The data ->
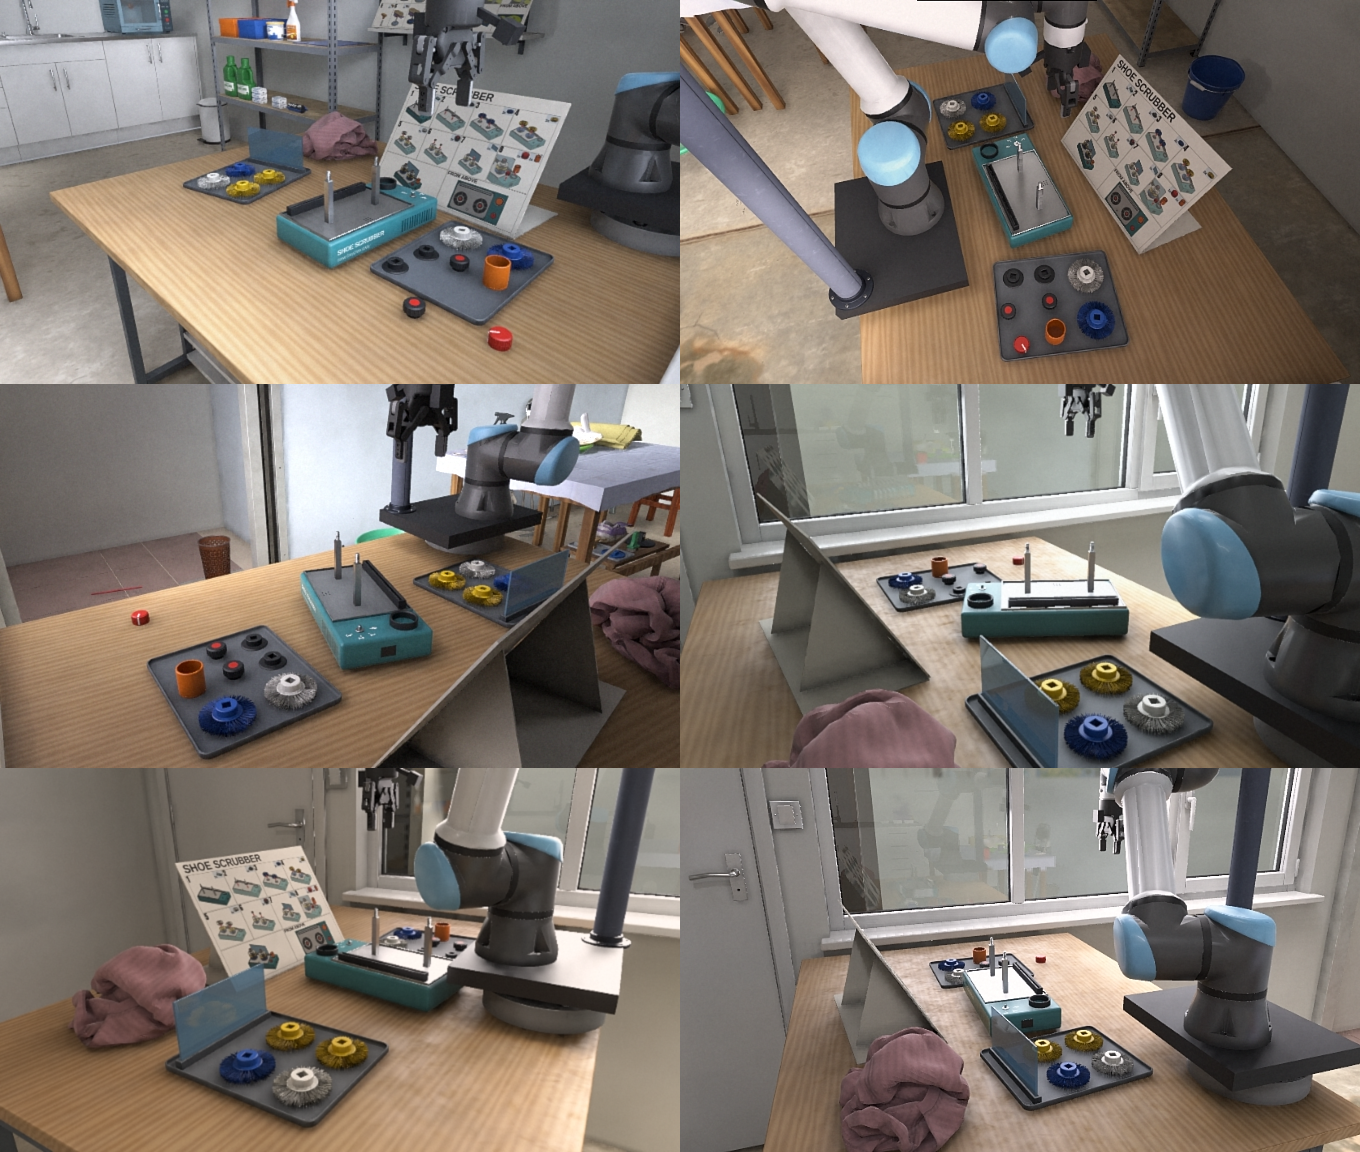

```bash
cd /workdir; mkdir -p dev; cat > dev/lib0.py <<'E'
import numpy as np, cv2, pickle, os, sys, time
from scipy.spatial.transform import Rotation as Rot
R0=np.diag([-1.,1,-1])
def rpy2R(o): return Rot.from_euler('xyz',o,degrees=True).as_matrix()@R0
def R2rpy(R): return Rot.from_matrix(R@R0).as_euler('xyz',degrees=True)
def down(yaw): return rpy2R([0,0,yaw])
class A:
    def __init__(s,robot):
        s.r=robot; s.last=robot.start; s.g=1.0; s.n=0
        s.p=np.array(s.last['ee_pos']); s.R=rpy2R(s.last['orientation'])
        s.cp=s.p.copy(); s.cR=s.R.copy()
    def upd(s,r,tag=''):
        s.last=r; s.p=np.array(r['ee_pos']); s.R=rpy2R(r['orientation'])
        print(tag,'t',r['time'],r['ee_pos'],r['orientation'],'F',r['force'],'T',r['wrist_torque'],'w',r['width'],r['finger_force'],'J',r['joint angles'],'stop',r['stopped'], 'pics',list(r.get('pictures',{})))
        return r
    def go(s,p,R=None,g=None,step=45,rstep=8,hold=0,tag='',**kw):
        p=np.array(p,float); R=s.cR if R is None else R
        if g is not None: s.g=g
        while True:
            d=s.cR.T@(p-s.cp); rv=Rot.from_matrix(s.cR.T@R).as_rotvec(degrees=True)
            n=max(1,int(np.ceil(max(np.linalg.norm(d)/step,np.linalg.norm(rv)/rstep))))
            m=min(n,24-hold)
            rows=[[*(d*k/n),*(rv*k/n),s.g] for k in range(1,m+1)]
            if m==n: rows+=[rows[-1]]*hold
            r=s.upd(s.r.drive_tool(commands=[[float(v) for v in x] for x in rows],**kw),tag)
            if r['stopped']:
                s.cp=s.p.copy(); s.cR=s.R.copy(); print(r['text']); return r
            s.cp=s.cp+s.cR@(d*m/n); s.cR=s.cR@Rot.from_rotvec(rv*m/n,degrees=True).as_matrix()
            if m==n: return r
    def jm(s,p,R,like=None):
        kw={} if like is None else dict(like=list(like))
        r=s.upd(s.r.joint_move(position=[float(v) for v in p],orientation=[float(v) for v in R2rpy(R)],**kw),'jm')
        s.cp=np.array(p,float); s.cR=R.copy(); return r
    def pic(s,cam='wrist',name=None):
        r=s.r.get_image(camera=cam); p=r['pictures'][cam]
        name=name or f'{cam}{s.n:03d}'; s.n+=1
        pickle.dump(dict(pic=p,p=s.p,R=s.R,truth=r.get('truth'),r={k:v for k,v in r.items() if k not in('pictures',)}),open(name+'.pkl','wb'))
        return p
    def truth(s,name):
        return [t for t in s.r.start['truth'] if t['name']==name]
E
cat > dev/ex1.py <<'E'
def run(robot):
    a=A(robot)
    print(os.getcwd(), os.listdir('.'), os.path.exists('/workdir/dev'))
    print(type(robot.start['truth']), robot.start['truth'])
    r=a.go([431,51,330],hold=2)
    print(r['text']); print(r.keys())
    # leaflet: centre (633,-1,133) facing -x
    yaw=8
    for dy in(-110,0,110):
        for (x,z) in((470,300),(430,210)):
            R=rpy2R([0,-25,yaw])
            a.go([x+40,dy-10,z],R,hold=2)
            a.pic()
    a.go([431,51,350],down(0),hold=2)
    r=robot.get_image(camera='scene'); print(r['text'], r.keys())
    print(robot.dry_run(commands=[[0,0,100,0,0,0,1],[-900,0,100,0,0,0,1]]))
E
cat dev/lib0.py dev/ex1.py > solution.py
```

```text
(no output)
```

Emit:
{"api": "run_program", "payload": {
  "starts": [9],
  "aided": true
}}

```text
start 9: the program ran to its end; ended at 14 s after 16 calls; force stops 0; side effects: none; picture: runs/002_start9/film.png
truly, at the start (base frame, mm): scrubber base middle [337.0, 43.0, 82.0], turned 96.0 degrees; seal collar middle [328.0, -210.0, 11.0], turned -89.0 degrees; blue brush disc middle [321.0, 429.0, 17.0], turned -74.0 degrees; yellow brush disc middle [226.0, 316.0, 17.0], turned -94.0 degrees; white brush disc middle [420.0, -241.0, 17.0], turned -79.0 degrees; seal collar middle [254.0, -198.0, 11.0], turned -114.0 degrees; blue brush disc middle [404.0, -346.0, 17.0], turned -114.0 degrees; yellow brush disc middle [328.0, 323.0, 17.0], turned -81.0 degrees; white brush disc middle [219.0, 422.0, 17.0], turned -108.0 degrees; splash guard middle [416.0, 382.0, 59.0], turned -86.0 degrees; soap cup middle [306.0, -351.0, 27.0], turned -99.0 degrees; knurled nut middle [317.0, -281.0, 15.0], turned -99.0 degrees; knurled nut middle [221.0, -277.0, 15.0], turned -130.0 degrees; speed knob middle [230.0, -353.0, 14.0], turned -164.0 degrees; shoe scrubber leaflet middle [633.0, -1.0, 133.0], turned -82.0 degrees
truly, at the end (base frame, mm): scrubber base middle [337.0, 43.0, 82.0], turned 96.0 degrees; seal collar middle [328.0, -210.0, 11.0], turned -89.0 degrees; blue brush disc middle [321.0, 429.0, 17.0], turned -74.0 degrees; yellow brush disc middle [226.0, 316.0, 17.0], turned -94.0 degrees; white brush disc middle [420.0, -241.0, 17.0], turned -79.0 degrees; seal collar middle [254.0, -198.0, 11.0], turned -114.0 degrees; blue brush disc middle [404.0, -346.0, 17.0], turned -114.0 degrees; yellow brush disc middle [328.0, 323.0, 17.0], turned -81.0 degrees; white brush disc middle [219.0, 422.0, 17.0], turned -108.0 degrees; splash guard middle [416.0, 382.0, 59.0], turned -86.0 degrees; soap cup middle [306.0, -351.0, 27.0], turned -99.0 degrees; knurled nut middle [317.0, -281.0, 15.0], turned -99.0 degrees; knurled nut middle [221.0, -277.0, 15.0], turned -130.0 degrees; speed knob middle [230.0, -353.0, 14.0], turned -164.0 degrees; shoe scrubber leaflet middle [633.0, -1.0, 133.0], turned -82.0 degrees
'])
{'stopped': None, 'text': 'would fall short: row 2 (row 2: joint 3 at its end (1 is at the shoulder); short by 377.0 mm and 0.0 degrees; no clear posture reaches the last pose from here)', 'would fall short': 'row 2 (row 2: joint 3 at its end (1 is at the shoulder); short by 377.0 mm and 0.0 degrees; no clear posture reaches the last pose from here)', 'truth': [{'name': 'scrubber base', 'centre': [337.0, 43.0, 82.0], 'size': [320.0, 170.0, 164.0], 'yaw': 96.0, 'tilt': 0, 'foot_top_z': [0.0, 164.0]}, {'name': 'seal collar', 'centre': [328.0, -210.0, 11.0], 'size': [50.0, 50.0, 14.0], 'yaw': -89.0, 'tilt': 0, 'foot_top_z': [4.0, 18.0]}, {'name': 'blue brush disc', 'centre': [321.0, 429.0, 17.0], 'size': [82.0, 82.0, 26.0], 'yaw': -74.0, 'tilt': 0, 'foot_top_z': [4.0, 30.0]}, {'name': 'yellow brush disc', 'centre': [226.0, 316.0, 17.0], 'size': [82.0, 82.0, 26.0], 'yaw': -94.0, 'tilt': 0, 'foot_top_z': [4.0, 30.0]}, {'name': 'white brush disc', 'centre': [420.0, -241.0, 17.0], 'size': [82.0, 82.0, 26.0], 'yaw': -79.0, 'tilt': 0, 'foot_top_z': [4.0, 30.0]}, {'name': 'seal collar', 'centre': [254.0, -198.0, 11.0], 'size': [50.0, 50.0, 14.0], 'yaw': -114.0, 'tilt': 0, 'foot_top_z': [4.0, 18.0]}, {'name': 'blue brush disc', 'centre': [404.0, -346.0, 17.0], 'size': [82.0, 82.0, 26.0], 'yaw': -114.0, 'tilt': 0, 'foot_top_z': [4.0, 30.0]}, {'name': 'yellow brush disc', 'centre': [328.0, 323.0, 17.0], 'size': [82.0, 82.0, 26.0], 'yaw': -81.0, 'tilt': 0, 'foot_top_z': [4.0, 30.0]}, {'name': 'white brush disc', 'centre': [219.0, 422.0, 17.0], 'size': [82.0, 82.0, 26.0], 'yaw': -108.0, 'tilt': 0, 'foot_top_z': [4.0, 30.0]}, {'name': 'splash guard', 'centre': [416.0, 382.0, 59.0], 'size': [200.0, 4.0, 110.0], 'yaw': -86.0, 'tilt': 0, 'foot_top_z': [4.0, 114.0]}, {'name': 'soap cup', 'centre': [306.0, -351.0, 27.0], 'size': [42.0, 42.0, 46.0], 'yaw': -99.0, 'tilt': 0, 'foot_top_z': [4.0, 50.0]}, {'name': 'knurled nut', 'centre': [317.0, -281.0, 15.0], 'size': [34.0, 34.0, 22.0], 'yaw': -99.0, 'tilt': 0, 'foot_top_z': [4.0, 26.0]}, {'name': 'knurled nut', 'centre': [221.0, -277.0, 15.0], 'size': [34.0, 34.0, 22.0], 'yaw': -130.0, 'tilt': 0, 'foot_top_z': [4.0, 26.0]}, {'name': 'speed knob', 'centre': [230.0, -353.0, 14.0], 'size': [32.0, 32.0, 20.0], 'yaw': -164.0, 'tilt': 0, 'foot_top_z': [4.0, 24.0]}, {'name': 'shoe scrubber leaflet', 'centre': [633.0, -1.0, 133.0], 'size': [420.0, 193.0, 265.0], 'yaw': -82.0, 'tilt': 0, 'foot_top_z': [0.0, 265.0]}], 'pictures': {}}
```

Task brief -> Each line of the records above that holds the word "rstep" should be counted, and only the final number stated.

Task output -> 2